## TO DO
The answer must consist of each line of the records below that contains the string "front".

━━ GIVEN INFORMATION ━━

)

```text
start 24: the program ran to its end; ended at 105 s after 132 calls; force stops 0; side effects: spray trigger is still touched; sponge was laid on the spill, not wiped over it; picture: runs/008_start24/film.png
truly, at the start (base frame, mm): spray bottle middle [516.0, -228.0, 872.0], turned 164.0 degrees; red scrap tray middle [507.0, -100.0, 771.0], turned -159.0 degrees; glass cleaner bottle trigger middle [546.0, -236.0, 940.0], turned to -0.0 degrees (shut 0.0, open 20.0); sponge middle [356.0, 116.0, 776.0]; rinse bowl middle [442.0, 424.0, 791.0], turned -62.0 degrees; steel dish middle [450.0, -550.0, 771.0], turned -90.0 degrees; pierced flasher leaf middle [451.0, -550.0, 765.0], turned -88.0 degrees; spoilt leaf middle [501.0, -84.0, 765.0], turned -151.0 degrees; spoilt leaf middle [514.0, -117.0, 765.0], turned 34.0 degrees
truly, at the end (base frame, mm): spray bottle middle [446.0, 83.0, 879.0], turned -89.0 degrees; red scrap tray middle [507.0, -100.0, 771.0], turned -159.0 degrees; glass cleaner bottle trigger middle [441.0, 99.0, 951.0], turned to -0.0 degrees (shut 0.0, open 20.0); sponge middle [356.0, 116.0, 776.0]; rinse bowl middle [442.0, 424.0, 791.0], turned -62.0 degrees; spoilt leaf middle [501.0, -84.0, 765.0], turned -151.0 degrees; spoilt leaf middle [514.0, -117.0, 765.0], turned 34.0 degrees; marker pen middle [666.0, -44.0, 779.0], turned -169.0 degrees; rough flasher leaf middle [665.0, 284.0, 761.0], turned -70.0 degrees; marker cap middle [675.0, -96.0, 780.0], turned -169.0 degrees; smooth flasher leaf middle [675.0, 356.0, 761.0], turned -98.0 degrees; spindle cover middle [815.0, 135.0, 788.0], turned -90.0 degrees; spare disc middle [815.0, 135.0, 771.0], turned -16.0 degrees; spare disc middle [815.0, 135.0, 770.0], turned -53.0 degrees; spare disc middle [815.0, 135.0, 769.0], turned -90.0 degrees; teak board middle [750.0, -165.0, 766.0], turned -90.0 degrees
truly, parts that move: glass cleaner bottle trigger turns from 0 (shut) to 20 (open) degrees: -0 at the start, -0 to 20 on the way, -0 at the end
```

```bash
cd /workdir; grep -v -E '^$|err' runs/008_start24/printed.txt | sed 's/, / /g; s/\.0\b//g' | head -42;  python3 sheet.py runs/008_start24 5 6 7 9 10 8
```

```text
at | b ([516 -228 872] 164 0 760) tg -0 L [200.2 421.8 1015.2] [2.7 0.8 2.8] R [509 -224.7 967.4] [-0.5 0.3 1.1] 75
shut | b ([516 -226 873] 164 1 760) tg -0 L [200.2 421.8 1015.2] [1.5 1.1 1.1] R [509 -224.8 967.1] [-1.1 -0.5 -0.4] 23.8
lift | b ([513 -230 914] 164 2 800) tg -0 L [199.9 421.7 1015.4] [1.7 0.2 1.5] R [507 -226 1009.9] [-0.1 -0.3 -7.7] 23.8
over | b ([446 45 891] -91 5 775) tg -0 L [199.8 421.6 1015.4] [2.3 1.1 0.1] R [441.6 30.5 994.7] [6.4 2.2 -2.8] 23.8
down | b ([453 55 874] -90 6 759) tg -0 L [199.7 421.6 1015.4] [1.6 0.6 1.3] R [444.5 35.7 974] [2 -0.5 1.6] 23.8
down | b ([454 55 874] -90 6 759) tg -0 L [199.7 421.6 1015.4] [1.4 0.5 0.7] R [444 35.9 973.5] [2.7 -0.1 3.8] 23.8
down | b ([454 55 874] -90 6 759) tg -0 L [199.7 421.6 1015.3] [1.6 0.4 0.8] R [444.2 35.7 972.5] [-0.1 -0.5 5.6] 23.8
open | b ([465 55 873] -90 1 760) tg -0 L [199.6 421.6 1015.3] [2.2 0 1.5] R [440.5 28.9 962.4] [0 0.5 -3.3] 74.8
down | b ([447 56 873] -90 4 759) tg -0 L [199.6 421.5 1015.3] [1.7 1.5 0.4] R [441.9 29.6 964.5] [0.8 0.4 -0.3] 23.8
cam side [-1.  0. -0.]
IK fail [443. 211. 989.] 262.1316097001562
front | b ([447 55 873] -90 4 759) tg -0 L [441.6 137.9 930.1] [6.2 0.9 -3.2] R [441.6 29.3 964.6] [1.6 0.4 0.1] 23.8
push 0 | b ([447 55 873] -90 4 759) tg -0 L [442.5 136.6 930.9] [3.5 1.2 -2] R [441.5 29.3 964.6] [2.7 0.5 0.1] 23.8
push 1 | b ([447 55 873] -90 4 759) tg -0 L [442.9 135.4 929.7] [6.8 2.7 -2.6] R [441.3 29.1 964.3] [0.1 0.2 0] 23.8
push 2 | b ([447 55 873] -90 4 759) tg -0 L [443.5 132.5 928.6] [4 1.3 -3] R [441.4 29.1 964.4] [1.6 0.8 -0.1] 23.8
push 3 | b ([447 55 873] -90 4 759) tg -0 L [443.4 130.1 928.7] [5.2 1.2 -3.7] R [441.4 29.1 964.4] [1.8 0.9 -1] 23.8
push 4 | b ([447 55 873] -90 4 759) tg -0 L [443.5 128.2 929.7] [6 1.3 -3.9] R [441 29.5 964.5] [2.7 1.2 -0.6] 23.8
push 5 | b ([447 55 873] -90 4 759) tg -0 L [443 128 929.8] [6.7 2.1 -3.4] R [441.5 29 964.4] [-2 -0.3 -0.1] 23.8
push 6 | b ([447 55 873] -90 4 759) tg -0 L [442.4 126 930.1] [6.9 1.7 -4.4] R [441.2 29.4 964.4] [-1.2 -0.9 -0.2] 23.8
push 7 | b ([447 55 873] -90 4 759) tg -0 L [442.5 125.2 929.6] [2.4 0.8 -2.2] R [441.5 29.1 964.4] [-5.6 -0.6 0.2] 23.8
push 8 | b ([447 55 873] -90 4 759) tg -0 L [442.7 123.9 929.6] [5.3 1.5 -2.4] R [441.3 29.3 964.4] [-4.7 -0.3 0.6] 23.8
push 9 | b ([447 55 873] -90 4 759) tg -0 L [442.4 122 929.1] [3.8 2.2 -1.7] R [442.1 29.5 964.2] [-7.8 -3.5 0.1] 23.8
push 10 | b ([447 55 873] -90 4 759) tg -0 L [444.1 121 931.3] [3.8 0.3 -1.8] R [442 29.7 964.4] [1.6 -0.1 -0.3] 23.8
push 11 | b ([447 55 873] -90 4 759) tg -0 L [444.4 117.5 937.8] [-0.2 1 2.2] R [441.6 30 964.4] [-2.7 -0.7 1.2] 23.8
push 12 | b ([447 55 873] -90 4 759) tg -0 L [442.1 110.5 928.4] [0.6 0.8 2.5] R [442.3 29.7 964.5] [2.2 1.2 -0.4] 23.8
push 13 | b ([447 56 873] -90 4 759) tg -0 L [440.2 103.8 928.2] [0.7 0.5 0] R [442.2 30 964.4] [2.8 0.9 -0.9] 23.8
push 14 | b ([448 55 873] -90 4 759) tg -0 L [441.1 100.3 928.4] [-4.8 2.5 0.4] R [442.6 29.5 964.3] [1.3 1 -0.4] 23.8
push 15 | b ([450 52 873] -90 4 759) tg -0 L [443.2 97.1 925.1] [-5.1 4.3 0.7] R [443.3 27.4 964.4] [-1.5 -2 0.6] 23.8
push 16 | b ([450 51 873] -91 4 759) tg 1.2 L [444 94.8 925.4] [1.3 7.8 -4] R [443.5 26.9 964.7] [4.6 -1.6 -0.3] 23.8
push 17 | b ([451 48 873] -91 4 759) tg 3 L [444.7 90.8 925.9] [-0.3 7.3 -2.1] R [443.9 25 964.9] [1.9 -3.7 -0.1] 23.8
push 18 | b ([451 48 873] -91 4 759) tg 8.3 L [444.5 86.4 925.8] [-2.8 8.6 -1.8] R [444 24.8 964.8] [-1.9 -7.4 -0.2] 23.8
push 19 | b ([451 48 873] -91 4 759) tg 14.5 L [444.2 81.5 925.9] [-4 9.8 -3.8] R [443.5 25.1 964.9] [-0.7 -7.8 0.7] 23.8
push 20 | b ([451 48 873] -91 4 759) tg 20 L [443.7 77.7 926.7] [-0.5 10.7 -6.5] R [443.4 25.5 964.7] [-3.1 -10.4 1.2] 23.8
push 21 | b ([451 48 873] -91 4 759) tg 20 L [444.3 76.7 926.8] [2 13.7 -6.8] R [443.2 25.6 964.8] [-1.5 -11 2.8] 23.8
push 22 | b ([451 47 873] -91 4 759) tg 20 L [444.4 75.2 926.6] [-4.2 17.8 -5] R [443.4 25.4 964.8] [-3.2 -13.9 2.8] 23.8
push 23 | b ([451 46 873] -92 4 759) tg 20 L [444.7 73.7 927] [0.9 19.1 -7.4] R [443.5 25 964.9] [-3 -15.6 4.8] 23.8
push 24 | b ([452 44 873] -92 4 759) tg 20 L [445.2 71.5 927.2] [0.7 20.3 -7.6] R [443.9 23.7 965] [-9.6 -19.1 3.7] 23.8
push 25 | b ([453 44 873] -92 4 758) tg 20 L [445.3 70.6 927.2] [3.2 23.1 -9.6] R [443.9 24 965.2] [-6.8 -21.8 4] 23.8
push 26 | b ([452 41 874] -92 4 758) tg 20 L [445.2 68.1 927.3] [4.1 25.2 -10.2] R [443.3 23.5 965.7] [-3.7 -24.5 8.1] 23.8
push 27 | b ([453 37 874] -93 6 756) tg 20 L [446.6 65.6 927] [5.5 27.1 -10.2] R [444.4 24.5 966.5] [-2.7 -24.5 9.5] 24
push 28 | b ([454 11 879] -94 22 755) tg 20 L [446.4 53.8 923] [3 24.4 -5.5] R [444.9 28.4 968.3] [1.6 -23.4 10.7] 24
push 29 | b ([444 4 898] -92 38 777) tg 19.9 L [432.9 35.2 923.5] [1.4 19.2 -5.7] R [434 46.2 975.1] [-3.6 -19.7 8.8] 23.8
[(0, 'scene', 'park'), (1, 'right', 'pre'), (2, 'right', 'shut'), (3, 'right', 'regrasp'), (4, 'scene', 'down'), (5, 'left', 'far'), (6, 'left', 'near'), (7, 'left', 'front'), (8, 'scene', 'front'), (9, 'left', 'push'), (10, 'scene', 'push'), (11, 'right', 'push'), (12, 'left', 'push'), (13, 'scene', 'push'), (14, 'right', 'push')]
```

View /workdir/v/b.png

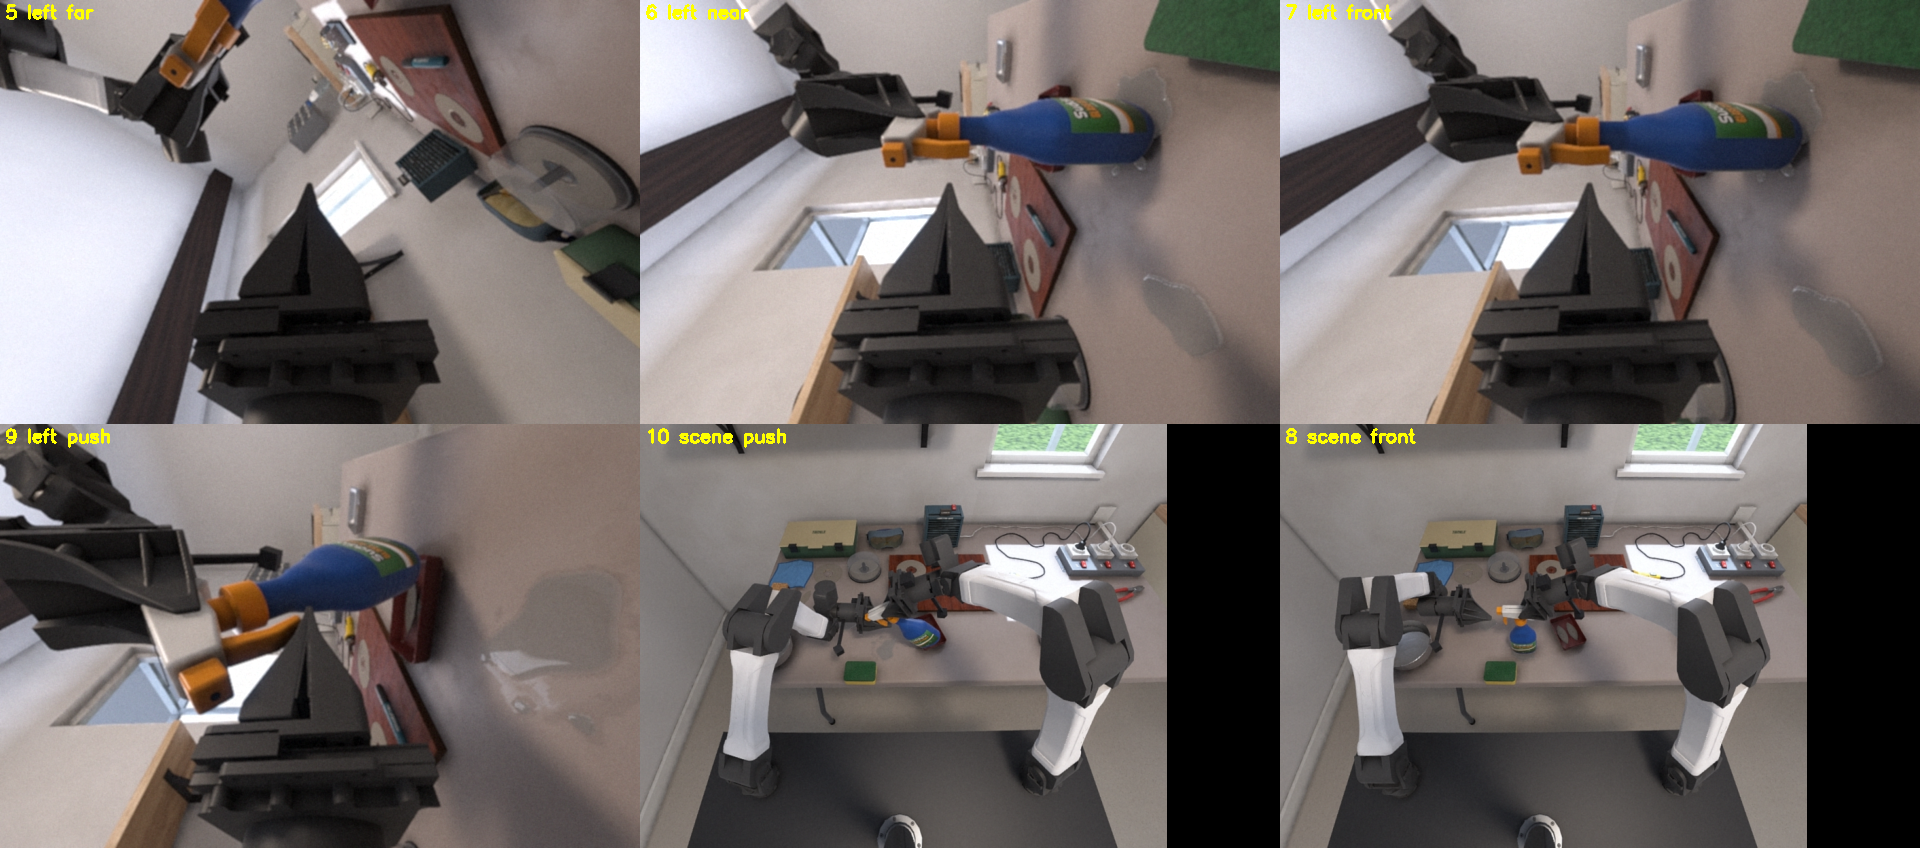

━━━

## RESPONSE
front | b ([447 55 873] -90 4 759) tg -0 L [441.6 137.9 930.1] [6.2 0.9 -3.2] R [441.6 29.3 964.6] [1.6 0.4 0.1] 23.8
[(0, 'scene', 'park'), (1, 'right', 'pre'), (2, 'right', 'shut'), (3, 'right', 'regrasp'), (4, 'scene', 'down'), (5, 'left', 'far'), (6, 'left', 'near'), (7, 'left', 'front'), (8, 'scene', 'front'), (9, 'left', 'push'), (10, 'scene', 'push'), (11, 'right', 'push'), (12, 'left', 'push'), (13, 'scene', 'push'), (14, 'right', 'push')]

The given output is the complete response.